The fact that it was an election year hurt and helped. It thwarted prompt action, but it also exposed the issues to brutal public debate and extracted very public commitments from candidates. Special interests often collided and were neutralized. The new administration took office with a mandate to stabilize the situation. In its "first hundred days" it laid out a plan to buy selected hospitals for their indebtedness. Except in a few remote rural areas, failing private clinics were permitted to go under. There were just too many to deal with. Instead, hospital-based clinics and community health centers were expanded, hiring docs from the private sector. There was no question about the need to manage this federal hodgepodge. Legislation was passed permitting the feds to negotiate with venders of essential drugs, goods and services. The Veterans Administration hospital personnel management and patient care protocols were applied in the foundling institutions, as were various longstanding recommendations for safer, more equal care. Consolidation of management and billing structures, plus direct federal payment, saved some money as did bulk negotiated purchasing and other economies of scale. Overall savings approached 20 percent, but hundreds of thousands of fiscal and billing personnel lost their jobs.

The switch-over was paid for by a broad employer-employee payroll tax, which replaced insurance payments. The indigent care piece was covered by a wealth tax on individuals with net worth of over $5 million.
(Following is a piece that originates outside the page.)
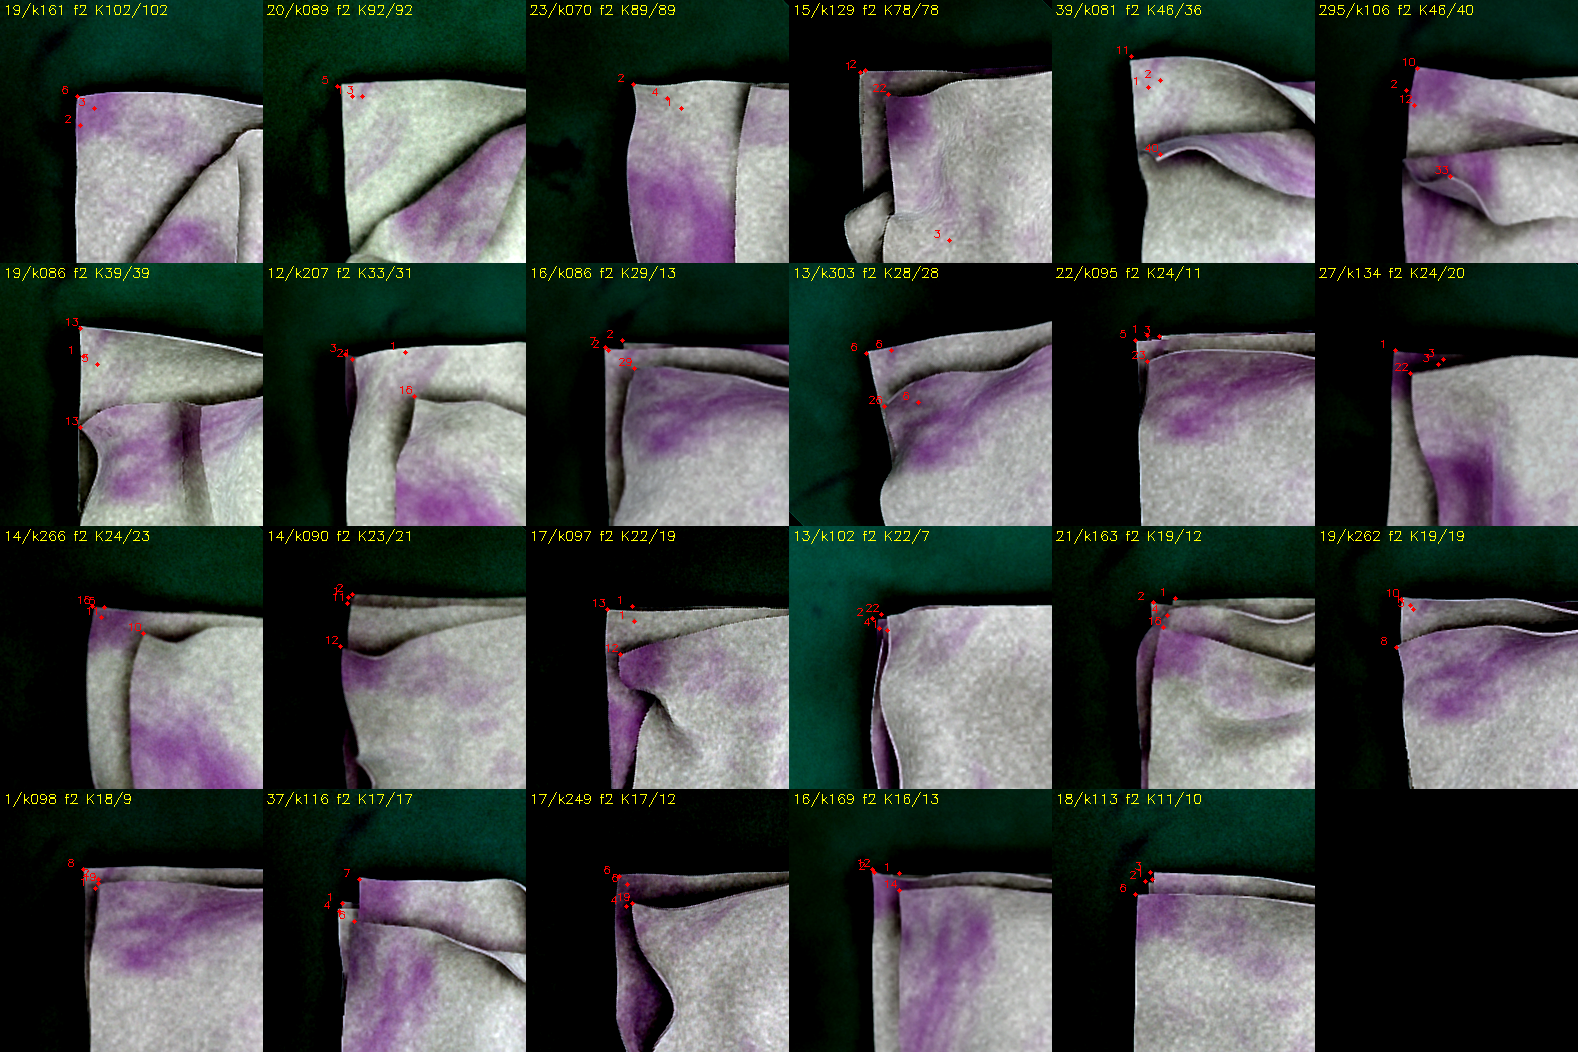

There were unanticipated consequences. There was a surge in development when people with ideas for small businesses could count on affordable health care. The competitive advantage of "big box" retailers decreased when they had to help pay for employee health care through the health payroll tax. The small service companies thought they couldn't afford the health payroll tax, but since all their competitors were in the same boat most survived.

By 2011 America had two tiers of health care. The wealthy continued to use boutique providers who continued to do very well. Over half of all hospitals continued in private ownership receiving federal payment through a Medicare sort of scheme. But for many Americans the federal health program was their health care home. It was "big government," clumsy and imperfect, but fair and affordable.

In future columns, I hope to fill in more details on the program and how it evolved.